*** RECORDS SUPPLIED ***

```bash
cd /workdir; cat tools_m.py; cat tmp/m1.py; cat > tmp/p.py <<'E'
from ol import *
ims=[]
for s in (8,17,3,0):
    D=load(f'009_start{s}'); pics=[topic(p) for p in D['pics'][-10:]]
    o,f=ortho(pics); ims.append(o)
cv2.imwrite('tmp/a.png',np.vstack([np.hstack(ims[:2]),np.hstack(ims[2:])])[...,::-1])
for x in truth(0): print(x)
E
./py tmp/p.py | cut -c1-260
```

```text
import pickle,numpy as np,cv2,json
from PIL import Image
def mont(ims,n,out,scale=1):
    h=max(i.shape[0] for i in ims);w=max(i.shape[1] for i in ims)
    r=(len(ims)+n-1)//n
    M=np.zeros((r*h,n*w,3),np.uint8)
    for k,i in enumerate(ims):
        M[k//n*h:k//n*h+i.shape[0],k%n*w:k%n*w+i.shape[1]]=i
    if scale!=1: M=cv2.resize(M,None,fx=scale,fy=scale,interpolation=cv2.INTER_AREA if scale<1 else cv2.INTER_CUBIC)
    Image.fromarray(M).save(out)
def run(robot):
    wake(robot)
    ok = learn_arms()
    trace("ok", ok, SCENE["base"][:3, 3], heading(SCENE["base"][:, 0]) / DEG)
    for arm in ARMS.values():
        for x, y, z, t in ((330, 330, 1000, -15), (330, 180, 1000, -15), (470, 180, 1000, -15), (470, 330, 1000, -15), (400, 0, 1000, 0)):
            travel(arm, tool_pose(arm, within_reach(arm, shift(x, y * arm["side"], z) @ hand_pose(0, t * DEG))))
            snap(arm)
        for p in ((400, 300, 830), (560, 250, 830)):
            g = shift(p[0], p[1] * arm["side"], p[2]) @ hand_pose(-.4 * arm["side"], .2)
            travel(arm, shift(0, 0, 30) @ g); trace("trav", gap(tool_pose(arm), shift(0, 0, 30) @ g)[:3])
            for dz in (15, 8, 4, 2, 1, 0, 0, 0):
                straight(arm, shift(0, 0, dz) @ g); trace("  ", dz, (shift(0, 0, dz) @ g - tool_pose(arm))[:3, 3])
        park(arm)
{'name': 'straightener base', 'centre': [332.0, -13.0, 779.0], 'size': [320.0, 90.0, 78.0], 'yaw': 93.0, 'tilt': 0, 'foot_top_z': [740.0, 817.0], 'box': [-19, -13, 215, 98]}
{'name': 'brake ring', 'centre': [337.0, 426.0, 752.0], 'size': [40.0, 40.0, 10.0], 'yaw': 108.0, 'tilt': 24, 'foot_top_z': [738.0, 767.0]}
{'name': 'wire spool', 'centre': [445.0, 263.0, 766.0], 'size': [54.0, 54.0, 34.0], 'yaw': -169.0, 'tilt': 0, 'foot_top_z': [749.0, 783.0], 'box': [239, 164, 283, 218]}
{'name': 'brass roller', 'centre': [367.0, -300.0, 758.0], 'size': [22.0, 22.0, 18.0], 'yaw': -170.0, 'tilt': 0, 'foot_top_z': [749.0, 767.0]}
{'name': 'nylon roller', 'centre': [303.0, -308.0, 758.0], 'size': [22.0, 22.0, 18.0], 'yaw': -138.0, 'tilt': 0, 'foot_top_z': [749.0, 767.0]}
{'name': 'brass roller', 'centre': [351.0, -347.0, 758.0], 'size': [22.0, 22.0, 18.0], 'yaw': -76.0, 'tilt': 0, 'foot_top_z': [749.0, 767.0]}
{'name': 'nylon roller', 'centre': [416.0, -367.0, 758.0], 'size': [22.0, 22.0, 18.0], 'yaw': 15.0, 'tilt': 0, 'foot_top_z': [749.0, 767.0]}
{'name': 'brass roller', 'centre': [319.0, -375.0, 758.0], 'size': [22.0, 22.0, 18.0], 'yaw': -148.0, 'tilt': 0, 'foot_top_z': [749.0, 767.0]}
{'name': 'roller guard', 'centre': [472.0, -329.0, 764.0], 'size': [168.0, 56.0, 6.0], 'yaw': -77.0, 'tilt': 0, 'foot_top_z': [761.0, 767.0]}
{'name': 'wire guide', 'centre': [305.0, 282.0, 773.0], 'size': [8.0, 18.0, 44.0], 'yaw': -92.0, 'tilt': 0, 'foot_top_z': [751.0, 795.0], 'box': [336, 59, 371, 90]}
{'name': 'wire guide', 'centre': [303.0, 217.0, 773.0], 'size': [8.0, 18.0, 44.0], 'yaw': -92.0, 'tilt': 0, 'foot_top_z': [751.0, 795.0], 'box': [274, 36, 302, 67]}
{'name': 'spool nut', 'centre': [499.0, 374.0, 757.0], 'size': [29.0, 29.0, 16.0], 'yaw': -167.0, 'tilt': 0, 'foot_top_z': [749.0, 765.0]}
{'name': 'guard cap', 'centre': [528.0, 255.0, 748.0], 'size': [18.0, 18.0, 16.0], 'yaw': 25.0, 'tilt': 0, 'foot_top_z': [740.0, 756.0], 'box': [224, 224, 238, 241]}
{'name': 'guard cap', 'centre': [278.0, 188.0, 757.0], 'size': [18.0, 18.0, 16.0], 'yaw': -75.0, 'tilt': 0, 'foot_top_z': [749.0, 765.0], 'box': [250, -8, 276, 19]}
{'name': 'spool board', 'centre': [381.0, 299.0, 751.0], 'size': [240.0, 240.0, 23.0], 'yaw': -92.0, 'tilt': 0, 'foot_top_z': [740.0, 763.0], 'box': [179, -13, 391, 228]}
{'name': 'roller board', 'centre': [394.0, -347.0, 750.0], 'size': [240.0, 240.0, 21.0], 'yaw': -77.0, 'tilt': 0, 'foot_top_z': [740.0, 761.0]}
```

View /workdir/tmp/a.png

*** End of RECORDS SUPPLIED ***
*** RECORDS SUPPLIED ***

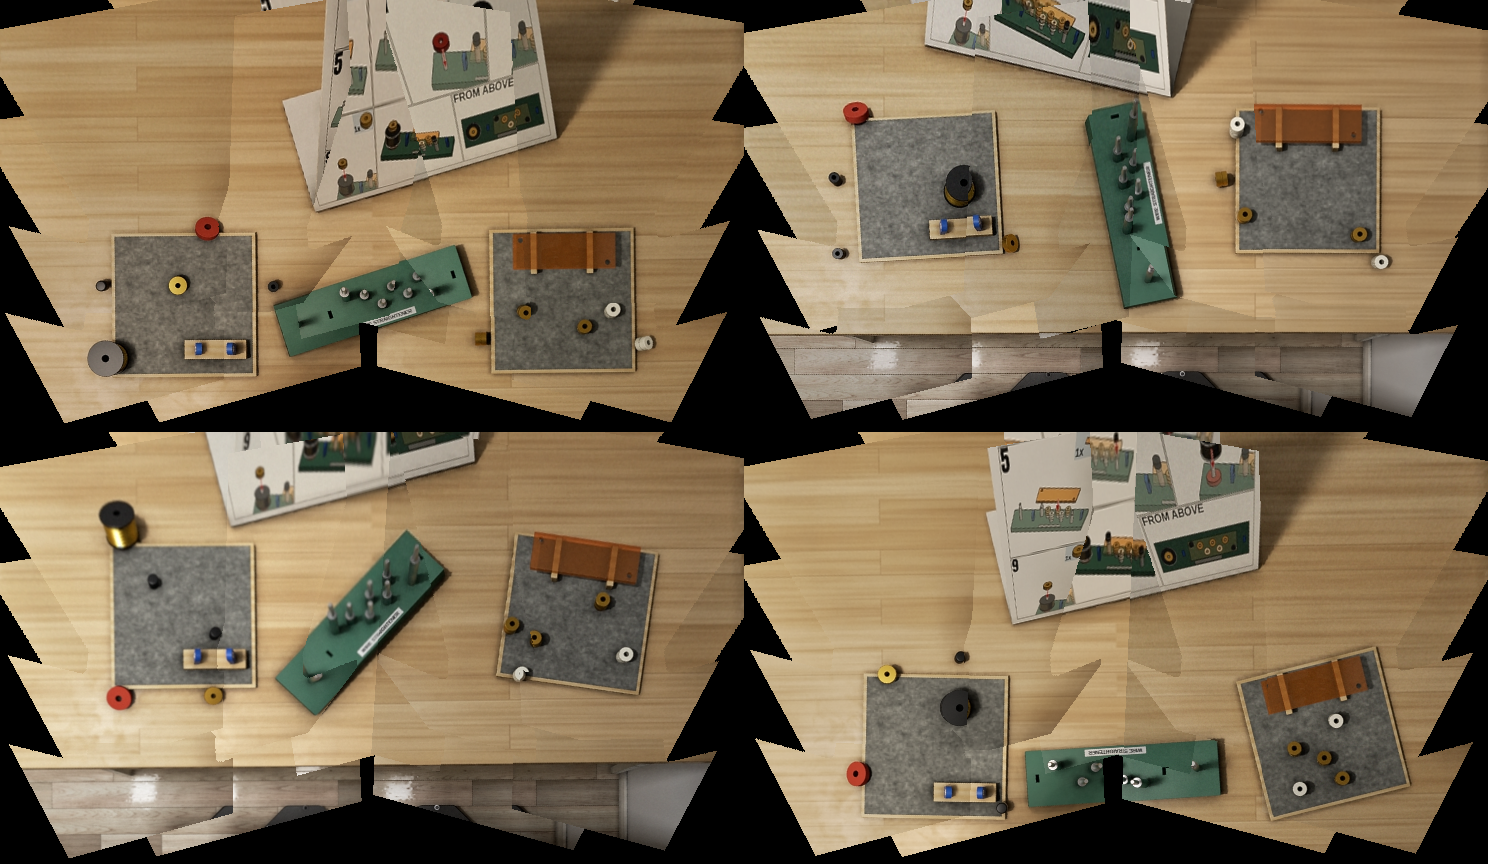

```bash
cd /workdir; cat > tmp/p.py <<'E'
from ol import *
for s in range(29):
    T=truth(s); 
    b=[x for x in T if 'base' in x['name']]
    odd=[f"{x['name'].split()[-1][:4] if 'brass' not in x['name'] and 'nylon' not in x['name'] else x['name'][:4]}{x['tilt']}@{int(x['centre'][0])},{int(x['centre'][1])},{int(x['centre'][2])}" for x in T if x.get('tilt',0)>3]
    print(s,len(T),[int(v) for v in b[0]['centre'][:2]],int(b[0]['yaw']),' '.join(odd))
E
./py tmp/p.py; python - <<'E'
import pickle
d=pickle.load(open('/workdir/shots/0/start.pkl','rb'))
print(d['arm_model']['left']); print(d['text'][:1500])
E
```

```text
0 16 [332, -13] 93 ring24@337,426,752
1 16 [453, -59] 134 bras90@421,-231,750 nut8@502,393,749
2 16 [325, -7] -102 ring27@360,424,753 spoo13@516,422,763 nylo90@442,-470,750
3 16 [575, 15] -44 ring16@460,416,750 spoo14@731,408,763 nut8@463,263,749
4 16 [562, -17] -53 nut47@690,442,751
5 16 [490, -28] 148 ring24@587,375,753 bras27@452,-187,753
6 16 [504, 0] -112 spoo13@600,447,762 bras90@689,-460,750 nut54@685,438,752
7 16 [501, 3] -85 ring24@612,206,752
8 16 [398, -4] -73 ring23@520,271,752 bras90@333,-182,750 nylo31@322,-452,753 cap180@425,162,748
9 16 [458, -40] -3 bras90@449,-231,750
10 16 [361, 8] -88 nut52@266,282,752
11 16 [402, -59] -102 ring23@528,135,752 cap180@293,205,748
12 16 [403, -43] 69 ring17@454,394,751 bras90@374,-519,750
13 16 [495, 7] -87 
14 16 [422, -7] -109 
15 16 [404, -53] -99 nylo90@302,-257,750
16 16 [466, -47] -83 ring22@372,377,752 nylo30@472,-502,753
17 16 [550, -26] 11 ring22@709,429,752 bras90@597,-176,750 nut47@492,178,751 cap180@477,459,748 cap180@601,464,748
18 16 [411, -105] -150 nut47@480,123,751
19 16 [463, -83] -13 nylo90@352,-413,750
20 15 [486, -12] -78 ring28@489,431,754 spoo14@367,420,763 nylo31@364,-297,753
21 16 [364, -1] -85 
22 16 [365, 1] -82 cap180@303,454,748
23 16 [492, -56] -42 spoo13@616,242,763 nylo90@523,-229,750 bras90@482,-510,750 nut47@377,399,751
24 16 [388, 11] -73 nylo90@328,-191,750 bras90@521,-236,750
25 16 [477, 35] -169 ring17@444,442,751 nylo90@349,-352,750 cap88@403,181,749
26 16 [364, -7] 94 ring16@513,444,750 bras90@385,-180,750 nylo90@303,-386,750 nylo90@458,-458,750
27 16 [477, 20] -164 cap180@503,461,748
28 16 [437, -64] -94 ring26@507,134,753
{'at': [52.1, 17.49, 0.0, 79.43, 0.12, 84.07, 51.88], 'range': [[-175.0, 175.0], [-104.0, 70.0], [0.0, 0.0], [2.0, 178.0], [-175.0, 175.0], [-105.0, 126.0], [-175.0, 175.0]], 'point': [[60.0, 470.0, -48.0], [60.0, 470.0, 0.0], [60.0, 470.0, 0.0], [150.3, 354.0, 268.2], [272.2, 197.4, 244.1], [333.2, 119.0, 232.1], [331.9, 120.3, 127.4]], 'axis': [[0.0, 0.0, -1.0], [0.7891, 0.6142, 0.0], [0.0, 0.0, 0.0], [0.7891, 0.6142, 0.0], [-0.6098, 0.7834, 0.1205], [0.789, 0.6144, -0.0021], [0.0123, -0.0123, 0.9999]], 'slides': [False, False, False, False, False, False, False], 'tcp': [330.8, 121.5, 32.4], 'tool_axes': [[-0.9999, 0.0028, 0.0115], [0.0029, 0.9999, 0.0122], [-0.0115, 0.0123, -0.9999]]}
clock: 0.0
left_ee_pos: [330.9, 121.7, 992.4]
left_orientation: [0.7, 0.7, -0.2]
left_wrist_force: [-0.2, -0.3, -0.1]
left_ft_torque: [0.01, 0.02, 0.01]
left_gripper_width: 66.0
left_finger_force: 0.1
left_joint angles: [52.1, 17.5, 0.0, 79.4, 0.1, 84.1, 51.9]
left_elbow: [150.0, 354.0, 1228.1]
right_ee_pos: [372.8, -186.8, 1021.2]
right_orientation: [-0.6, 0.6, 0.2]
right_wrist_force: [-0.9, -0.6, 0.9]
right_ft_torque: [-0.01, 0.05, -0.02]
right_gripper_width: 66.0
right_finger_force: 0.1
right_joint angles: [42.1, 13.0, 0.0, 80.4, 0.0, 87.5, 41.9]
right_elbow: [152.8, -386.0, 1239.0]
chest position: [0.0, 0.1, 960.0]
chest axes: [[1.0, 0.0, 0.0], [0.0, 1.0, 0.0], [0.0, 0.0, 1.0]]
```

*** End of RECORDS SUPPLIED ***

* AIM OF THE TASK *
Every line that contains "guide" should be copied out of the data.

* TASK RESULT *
{'name': 'wire guide', 'centre': [305.0, 282.0, 773.0], 'size': [8.0, 18.0, 44.0], 'yaw': -92.0, 'tilt': 0, 'foot_top_z': [751.0, 795.0], 'box': [336, 59, 371, 90]}
{'name': 'wire guide', 'centre': [303.0, 217.0, 773.0], 'size': [8.0, 18.0, 44.0], 'yaw': -92.0, 'tilt': 0, 'foot_top_z': [751.0, 795.0], 'box': [274, 36, 302, 67]}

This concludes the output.